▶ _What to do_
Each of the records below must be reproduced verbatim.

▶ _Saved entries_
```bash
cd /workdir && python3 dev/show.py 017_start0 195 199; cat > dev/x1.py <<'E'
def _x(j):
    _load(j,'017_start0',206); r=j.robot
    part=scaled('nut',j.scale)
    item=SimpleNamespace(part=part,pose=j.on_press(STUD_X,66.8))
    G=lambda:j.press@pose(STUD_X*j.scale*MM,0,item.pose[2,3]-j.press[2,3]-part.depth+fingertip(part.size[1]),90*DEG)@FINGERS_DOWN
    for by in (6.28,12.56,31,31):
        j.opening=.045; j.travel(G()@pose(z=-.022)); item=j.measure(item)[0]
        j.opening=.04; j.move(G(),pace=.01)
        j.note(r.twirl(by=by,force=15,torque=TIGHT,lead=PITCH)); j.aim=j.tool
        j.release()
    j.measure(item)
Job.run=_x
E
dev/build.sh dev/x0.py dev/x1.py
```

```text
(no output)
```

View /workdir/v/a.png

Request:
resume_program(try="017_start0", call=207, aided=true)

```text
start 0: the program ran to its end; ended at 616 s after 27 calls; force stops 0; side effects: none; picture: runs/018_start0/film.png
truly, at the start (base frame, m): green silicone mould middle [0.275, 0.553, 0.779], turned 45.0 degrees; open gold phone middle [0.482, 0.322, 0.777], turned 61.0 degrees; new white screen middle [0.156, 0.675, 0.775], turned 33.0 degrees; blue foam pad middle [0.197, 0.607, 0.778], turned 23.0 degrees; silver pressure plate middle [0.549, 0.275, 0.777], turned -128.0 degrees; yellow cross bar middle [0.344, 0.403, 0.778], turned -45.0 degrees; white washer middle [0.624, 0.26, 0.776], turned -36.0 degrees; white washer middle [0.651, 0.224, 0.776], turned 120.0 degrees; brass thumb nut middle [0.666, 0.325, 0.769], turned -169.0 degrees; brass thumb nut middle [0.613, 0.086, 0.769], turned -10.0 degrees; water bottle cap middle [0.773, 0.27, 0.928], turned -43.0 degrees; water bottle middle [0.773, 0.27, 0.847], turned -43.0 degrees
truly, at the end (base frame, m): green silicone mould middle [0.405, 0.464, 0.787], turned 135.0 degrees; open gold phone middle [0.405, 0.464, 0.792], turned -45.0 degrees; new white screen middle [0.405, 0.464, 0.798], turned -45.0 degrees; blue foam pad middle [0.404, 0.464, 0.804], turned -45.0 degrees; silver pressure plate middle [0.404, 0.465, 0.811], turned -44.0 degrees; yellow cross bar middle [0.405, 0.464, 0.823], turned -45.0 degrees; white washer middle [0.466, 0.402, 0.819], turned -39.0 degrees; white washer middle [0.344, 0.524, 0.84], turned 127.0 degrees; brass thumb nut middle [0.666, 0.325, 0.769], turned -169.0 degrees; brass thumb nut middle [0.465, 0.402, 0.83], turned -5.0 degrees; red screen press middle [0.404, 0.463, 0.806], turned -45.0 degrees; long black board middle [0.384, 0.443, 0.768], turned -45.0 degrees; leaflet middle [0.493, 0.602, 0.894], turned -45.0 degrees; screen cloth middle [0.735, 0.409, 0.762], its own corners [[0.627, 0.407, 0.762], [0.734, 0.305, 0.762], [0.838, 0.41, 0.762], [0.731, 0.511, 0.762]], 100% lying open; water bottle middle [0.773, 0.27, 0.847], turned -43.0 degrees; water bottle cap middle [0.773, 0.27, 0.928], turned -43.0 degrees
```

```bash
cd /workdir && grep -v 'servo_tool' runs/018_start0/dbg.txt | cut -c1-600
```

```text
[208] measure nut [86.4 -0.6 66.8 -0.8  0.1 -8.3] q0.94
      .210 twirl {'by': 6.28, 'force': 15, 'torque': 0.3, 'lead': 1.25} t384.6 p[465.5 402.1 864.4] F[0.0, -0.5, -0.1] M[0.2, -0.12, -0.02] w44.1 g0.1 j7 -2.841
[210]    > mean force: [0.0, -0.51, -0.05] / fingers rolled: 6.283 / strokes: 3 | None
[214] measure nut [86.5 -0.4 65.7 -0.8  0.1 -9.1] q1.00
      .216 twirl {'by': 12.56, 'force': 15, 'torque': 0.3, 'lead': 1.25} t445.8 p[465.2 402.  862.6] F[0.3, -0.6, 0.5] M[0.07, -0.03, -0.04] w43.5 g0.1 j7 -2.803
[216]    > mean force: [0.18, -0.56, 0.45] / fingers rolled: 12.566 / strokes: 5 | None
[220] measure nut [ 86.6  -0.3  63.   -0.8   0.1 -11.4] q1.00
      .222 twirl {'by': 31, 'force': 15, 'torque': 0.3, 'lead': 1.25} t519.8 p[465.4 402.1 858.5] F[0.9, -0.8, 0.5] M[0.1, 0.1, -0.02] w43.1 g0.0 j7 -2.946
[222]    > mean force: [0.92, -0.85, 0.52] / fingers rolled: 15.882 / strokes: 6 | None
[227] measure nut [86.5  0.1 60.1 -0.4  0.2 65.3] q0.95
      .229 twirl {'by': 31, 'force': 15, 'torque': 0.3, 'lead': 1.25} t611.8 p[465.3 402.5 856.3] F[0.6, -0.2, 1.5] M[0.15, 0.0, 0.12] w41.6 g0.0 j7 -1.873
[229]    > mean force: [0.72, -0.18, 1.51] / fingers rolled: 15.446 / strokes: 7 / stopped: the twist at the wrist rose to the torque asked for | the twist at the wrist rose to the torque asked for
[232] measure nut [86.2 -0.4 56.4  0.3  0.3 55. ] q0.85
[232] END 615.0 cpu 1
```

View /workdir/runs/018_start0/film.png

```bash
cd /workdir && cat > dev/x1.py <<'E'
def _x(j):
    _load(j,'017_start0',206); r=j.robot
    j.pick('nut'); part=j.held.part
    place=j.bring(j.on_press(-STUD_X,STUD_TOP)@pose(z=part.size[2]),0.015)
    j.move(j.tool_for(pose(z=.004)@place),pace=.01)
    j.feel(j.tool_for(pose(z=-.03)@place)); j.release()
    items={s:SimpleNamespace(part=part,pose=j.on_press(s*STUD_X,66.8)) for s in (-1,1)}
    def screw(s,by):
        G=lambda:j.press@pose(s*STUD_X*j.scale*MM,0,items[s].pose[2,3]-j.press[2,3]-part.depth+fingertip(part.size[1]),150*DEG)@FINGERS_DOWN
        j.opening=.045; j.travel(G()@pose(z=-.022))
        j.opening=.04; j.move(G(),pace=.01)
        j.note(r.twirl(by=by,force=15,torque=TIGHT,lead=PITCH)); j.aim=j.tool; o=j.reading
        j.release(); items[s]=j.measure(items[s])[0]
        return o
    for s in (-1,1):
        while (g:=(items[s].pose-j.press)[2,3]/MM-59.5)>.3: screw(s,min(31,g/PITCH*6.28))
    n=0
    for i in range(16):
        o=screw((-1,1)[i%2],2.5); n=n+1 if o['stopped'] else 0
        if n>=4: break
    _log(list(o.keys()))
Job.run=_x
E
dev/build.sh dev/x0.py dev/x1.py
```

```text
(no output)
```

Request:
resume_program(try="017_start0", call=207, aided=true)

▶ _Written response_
```bash
cd /workdir && python3 dev/show.py 017_start0 195 199; cat > dev/x1.py <<'E'
def _x(j):
    _load(j,'017_start0',206); r=j.robot
    part=scaled('nut',j.scale)
    item=SimpleNamespace(part=part,pose=j.on_press(STUD_X,66.8))
    G=lambda:j.press@pose(STUD_X*j.scale*MM,0,item.pose[2,3]-j.press[2,3]-part.depth+fingertip(part.size[1]),90*DEG)@FINGERS_DOWN
    for by in (6.28,12.56,31,31):
        j.opening=.045; j.travel(G()@pose(z=-.022)); item=j.measure(item)[0]
        j.opening=.04; j.move(G(),pace=.01)
        j.note(r.twirl(by=by,force=15,torque=TIGHT,lead=PITCH)); j.aim=j.tool
        j.release()
    j.measure(item)
Job.run=_x
E
dev/build.sh dev/x0.py dev/x1.py
```

```text
(no output)
```

View /workdir/v/a.png

Request:
resume_program(try="017_start0", call=207, aided=true)

```text
start 0: the program ran to its end; ended at 616 s after 27 calls; force stops 0; side effects: none; picture: runs/018_start0/film.png
truly, at the start (base frame, m): green silicone mould middle [0.275, 0.553, 0.779], turned 45.0 degrees; open gold phone middle [0.482, 0.322, 0.777], turned 61.0 degrees; new white screen middle [0.156, 0.675, 0.775], turned 33.0 degrees; blue foam pad middle [0.197, 0.607, 0.778], turned 23.0 degrees; silver pressure plate middle [0.549, 0.275, 0.777], turned -128.0 degrees; yellow cross bar middle [0.344, 0.403, 0.778], turned -45.0 degrees; white washer middle [0.624, 0.26, 0.776], turned -36.0 degrees; white washer middle [0.651, 0.224, 0.776], turned 120.0 degrees; brass thumb nut middle [0.666, 0.325, 0.769], turned -169.0 degrees; brass thumb nut middle [0.613, 0.086, 0.769], turned -10.0 degrees; water bottle cap middle [0.773, 0.27, 0.928], turned -43.0 degrees; water bottle middle [0.773, 0.27, 0.847], turned -43.0 degrees
truly, at the end (base frame, m): green silicone mould middle [0.405, 0.464, 0.787], turned 135.0 degrees; open gold phone middle [0.405, 0.464, 0.792], turned -45.0 degrees; new white screen middle [0.405, 0.464, 0.798], turned -45.0 degrees; blue foam pad middle [0.404, 0.464, 0.804], turned -45.0 degrees; silver pressure plate middle [0.404, 0.465, 0.811], turned -44.0 degrees; yellow cross bar middle [0.405, 0.464, 0.823], turned -45.0 degrees; white washer middle [0.466, 0.402, 0.819], turned -39.0 degrees; white washer middle [0.344, 0.524, 0.84], turned 127.0 degrees; brass thumb nut middle [0.666, 0.325, 0.769], turned -169.0 degrees; brass thumb nut middle [0.465, 0.402, 0.83], turned -5.0 degrees; red screen press middle [0.404, 0.463, 0.806], turned -45.0 degrees; long black board middle [0.384, 0.443, 0.768], turned -45.0 degrees; leaflet middle [0.493, 0.602, 0.894], turned -45.0 degrees; screen cloth middle [0.735, 0.409, 0.762], its own corners [[0.627, 0.407, 0.762], [0.734, 0.305, 0.762], [0.838, 0.41, 0.762], [0.731, 0.511, 0.762]], 100% lying open; water bottle middle [0.773, 0.27, 0.847], turned -43.0 degrees; water bottle cap middle [0.773, 0.27, 0.928], turned -43.0 degrees
```

```bash
cd /workdir && grep -v 'servo_tool' runs/018_start0/dbg.txt | cut -c1-600
```

```text
[208] measure nut [86.4 -0.6 66.8 -0.8  0.1 -8.3] q0.94
      .210 twirl {'by': 6.28, 'force': 15, 'torque': 0.3, 'lead': 1.25} t384.6 p[465.5 402.1 864.4] F[0.0, -0.5, -0.1] M[0.2, -0.12, -0.02] w44.1 g0.1 j7 -2.841
[210]    > mean force: [0.0, -0.51, -0.05] / fingers rolled: 6.283 / strokes: 3 | None
[214] measure nut [86.5 -0.4 65.7 -0.8  0.1 -9.1] q1.00
      .216 twirl {'by': 12.56, 'force': 15, 'torque': 0.3, 'lead': 1.25} t445.8 p[465.2 402.  862.6] F[0.3, -0.6, 0.5] M[0.07, -0.03, -0.04] w43.5 g0.1 j7 -2.803
[216]    > mean force: [0.18, -0.56, 0.45] / fingers rolled: 12.566 / strokes: 5 | None
[220] measure nut [ 86.6  -0.3  63.   -0.8   0.1 -11.4] q1.00
      .222 twirl {'by': 31, 'force': 15, 'torque': 0.3, 'lead': 1.25} t519.8 p[465.4 402.1 858.5] F[0.9, -0.8, 0.5] M[0.1, 0.1, -0.02] w43.1 g0.0 j7 -2.946
[222]    > mean force: [0.92, -0.85, 0.52] / fingers rolled: 15.882 / strokes: 6 | None
[227] measure nut [86.5  0.1 60.1 -0.4  0.2 65.3] q0.95
      .229 twirl {'by': 31, 'force': 15, 'torque': 0.3, 'lead': 1.25} t611.8 p[465.3 402.5 856.3] F[0.6, -0.2, 1.5] M[0.15, 0.0, 0.12] w41.6 g0.0 j7 -1.873
[229]    > mean force: [0.72, -0.18, 1.51] / fingers rolled: 15.446 / strokes: 7 / stopped: the twist at the wrist rose to the torque asked for | the twist at the wrist rose to the torque asked for
[232] measure nut [86.2 -0.4 56.4  0.3  0.3 55. ] q0.85
[232] END 615.0 cpu 1
```

View /workdir/runs/018_start0/film.png

```bash
cd /workdir && cat > dev/x1.py <<'E'
def _x(j):
    _load(j,'017_start0',206); r=j.robot
    j.pick('nut'); part=j.held.part
    place=j.bring(j.on_press(-STUD_X,STUD_TOP)@pose(z=part.size[2]),0.015)
    j.move(j.tool_for(pose(z=.004)@place),pace=.01)
    j.feel(j.tool_for(pose(z=-.03)@place)); j.release()
    items={s:SimpleNamespace(part=part,pose=j.on_press(s*STUD_X,66.8)) for s in (-1,1)}
    def screw(s,by):
        G=lambda:j.press@pose(s*STUD_X*j.scale*MM,0,items[s].pose[2,3]-j.press[2,3]-part.depth+fingertip(part.size[1]),150*DEG)@FINGERS_DOWN
        j.opening=.045; j.travel(G()@pose(z=-.022))
        j.opening=.04; j.move(G(),pace=.01)
        j.note(r.twirl(by=by,force=15,torque=TIGHT,lead=PITCH)); j.aim=j.tool; o=j.reading
        j.release(); items[s]=j.measure(items[s])[0]
        return o
    for s in (-1,1):
        while (g:=(items[s].pose-j.press)[2,3]/MM-59.5)>.3: screw(s,min(31,g/PITCH*6.28))
    n=0
    for i in range(16):
        o=screw((-1,1)[i%2],2.5); n=n+1 if o['stopped'] else 0
        if n>=4: break
    _log(list(o.keys()))
Job.run=_x
E
dev/build.sh dev/x0.py dev/x1.py
```

```text
(no output)
```

Request:
resume_program(try="017_start0", call=207, aided=true)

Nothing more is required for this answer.